#1: Der Unterschied zwischen Vorsorgevollmacht und Patientenverfügung
Die Vorsorgevollmacht ist gesetzlich nicht klar definiert. Der Vorsorgeaspekt ergibt sich daraus, dass der Bevollmächtigte beauftragt wird, die Angelegenheiten des Vollmachtgebers zu regeln, falls dieser aufgrund von Krankheit, Unfall oder anderer Ursachen außerstande ist, das selbst zu tun.
Die Aufgabenbereiche reichen von Postangelegenheiten und Behördengänge, Wohnungsangelegenheiten bis zur Vermögens- und Gesundheitssorge. Die beiden letzten Bereiche sind von zentraler Bedeutung. Hier liegt auch das größte Missbrauchspotenzial.
Eine Patientenverfügung hingegen soll dann greifen, wenn der Patient sich nicht mehr selbst äußern kann. Hier werden für den letzten Lebensabschnitt; meist für den Sterbeprozess klare und detaillierte Weisungen erteilt, was zu tun ist.
#2: Weitverbreitete Irrtümer über die Vorsorgevollmacht
Fälschlich wird immer wieder angenommen, dass nur die zuletzt erteilte Vollmacht wirksam ist. Eine Vollmacht bleibt jedoch so lange gültig, bis sie ausdrücklich gegenüber dem Vollmachtnehmer widerrufen wird. Oftmals ist sogar und gerade die letzte Vollmacht besonders fragwürdig, wenn sie bei nachlassender ‑auch geistiger- Gesundheit erstellt wurde.
Grundsätzlich muss die Vorsorgevollmacht immer im Original vorgelegt werden – eine Kopie reicht nicht. Nur das gibt die Sicherheit, dass die Vollmacht noch wirksam ist. Damit soll verhindert werden, dass der falsche Schein einer schon längst erloschenen Vollmacht durch eine Kopie verbreitet wird.

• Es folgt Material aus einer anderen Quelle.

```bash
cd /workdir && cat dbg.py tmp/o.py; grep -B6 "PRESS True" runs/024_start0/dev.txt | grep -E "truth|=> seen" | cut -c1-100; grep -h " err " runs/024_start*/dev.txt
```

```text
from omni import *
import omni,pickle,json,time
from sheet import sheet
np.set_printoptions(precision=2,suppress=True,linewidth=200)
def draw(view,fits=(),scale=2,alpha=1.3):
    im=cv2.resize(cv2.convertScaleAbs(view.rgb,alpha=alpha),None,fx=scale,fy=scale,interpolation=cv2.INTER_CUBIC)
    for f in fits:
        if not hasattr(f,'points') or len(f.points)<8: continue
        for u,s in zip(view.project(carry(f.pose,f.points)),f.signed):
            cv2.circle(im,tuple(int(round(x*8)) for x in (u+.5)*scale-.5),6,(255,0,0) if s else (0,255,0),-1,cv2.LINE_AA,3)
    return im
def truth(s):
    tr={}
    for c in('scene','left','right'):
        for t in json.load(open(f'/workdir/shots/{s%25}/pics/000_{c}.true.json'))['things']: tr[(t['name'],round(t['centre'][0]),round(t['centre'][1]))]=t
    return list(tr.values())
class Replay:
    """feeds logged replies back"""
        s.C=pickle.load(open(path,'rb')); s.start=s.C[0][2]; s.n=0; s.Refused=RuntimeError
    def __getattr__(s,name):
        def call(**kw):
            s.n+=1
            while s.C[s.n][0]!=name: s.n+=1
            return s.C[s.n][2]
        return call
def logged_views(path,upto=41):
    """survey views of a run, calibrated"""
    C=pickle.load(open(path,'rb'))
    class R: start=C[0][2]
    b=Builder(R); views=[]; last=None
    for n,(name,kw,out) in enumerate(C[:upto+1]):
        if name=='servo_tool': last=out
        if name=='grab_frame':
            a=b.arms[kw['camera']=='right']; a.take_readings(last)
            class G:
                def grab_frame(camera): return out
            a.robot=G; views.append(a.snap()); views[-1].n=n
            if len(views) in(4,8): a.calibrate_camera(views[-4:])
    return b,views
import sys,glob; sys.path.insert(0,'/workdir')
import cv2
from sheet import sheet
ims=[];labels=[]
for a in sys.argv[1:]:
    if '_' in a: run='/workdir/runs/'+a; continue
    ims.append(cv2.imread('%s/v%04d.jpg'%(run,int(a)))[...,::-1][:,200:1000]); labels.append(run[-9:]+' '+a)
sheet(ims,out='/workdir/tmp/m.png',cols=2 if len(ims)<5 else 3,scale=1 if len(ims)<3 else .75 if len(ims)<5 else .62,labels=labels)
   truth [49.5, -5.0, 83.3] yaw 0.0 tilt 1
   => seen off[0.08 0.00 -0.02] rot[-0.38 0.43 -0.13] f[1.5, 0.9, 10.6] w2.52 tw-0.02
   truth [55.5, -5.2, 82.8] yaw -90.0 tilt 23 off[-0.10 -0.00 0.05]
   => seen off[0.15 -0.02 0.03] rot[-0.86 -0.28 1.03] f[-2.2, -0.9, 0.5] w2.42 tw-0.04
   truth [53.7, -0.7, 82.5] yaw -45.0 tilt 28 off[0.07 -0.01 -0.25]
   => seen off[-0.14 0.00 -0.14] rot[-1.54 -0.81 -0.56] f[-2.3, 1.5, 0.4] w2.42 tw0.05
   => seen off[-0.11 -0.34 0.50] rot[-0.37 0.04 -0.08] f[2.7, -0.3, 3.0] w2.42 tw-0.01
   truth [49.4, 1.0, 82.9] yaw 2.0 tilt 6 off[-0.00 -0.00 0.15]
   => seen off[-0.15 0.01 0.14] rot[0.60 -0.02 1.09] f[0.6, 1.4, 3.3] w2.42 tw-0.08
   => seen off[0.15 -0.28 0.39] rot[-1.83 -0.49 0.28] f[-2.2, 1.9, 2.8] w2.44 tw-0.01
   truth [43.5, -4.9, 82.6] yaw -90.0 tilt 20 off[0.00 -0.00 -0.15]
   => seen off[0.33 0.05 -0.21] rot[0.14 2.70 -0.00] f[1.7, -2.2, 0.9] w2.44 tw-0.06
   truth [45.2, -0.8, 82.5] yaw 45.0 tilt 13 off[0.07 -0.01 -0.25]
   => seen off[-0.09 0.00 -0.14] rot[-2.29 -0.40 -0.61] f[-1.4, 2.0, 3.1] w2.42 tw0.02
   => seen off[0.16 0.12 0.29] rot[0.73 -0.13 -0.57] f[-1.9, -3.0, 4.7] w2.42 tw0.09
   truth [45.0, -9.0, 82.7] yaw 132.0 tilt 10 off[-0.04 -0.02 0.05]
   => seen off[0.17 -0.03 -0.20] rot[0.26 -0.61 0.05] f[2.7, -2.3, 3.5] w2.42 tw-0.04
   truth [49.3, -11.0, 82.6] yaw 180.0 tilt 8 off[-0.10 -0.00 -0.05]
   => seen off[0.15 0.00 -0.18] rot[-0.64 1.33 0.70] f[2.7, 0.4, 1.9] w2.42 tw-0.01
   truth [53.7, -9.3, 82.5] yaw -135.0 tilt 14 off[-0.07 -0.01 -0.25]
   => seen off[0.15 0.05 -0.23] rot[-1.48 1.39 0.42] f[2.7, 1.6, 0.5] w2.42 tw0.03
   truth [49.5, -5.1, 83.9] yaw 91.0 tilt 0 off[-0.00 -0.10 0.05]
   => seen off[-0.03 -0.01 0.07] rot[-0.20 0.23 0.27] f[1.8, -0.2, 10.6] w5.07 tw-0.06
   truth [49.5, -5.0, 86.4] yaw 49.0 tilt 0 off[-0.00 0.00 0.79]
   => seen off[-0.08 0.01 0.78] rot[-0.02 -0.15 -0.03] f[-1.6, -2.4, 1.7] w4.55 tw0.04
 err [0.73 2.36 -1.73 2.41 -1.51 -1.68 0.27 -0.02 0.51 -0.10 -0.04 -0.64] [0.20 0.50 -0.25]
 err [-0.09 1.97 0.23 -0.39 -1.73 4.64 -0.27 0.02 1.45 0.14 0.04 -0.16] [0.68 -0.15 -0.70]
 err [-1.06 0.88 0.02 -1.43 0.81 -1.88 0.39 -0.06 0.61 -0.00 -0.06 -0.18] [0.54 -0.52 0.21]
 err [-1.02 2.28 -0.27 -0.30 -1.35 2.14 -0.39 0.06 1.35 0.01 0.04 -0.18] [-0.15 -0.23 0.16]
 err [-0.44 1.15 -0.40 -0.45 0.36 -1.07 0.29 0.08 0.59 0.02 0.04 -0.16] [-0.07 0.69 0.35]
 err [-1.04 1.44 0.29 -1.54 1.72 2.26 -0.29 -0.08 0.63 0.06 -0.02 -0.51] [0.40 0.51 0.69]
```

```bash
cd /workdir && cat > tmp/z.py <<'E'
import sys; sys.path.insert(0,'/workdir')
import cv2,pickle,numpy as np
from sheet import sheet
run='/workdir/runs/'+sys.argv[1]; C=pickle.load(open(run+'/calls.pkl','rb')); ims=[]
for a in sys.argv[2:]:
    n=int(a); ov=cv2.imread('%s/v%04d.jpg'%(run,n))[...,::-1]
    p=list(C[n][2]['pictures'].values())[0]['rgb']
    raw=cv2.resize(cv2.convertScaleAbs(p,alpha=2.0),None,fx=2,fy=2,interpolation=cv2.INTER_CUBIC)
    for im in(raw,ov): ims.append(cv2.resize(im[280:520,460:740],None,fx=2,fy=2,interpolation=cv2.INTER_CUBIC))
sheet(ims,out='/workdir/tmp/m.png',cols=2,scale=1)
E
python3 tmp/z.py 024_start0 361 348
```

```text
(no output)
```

Viele gehen davon aus, eine Vollmacht müsse beim Notar errichtet und beglaubigt werden. Auch das ist falsch: Vorsorgevollmachten können „am Küchentisch“ erstellt und auch widerrufen werden, solange sie sich nicht auf beurkundungspflichtige Geschäfte beziehen. Sie sind somit formfrei.
Die Beglaubigung einer Kopie etwa durch einen Notar oder sonstige Stellen, besagt nur dass zum Zeitpunkt der Beglaubigung die Kopie mit dem Original übereinstimmt.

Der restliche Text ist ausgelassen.